万個教えられてようやく一を学ぶ。発想力が乏しい。

決められた枠組みの中でしか計算できない。(応用が利かない、柔軟性が無いと統一する。)

・意味を理解できない。読解力が乏しい。



・万個教えられてようやく一を学ぶ。発想力が乏しい。

 これは良い効果を発揮する時も有る。しかし、1万という大量のデータが揃わない時は上手くいかない。

 具体例を3点紹介する。

1.センター試験には語句整序問題が有る。例えば次のような問題である。(*1、98,99p)

 This problem is too ▭▭▭▭▭▭ ease.

 右記(引用者注:上記)の未完成の文章の6つの箇所に、(comlex, me, solve, for, to, with)を適切に入れて正しい文にしなさい。

 AIに「500億単語からなる19億文を学習させて」、センター模試の語句整序問題で満点を取った。(*1、102p)

 対して、新井氏は『基本英文700選』という参考書で英文を暗記して一橋大学に合格した。このように、(一部の?)人間は暗記する文は少ないが、類推して数多くの問題に対応できる。

2.銀行のコールセンターのAI は高齢者の声や方言の認識は難しい。これはデータが少ないからである。対して、「標準語を話す20代から40代の人」はデータが多いので、認識率が高い。(*1、51p)

3.AIは、万個教えられてようやく一を学ぶ。ということは、一を聞いて十を知る能力が乏しい。つまり、発想力が乏しい。

 

・決められた枠組みの中でしか計算できない。

 具体例を2点紹介する。

1.AIは2014年の英語のセンター模試の語句整序問題では84%の正当率であった。しかし、本番のセンター試験では正答率33%であった。これは問題の傾向が変わったからである。例えばこのような問題である。(*1、100,101p)

①から⑥の語を並べて、適切な文を作れ。

Maiko: Did you walk to Mary's house from here in this hot weather?

Henry: Yes. I was very thirsty when I arrived. So ▭▭▭▭▭▭ drink.

①asked ②cold ③for ④I ⑤something ⑥to 

 上の問題と比較してほしい。どの程度傾向が変わったか。

 受験生の正答率は例年通りであった。しかし、AIにとっては全然違う問題であった。このように枠組みが少し異なるだけで、AIは計算が出来なくなる。

2.「介護や畦の草抜きのような柔軟な判断力が求められる」仕事は10から20年後まで残る職業に入っている。(*1、171p)

 

・意味を理解できない。読解力が乏しい。

 具体例を2点紹介する。

1.新井氏は次のように言う。
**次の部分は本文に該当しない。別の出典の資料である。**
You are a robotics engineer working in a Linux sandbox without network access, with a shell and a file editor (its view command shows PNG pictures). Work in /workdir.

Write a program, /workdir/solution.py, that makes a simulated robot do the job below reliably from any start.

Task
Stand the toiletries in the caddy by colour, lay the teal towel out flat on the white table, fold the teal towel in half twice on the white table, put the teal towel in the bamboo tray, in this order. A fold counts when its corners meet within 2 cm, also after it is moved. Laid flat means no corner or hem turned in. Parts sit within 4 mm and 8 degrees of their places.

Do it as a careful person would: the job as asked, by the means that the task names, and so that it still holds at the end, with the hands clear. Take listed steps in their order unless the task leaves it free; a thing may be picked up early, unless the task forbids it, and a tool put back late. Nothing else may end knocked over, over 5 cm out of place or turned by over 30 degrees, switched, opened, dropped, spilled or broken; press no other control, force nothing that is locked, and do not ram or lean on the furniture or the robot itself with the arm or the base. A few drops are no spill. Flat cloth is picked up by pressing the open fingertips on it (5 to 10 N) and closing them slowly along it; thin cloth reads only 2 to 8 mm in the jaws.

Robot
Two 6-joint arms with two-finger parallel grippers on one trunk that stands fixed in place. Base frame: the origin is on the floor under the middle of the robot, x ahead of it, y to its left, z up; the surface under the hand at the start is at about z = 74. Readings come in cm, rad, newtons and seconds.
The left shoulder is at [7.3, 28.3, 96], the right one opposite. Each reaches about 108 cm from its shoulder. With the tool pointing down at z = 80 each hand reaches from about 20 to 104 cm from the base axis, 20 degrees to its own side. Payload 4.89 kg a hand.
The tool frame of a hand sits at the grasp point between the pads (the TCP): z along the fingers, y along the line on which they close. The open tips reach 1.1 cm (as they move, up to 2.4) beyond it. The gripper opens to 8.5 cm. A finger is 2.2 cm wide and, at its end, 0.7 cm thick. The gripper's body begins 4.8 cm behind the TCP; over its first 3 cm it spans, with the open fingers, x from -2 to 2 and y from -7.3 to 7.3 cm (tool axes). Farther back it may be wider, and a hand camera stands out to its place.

(*1、137,138p)

 「意味」は観測不能です。

 そう言うと一部の AI 研究者は猛然と反論します。たとえば、「机の上にリンゴと鉛筆がある」という文に対して、実際に机の上にリンゴと鉛筆がのっている画像を合成できたら、それはAIが文の意味を理解したことになると主張します。

 本当にそうでしょうか。では、「太郎は花子が好きだ」はどんな画像にするのでしょう。「本当にそうでしょうか。」は? さらに言えば、「『太郎は花子が好きだ』はどんな画像にするのだろう」という文は? 「そんなことは不可能だろう」という文は?

 (中略)

人間ならば誰もがわかる「その通りの意味」をAIに教える道具は少なくとも数学にはありません。

 このように、AIはそもそも意味を理解しない

2.新井氏は次のように言う。(*1、146p)

 「私は先週、山際と広島に行った」と入力すると、グーグル翻訳は「I went to Yamagiwa and Hiroshima last week.」と出力します。ここに意味を理解しないAIの機械翻訳の限界があります。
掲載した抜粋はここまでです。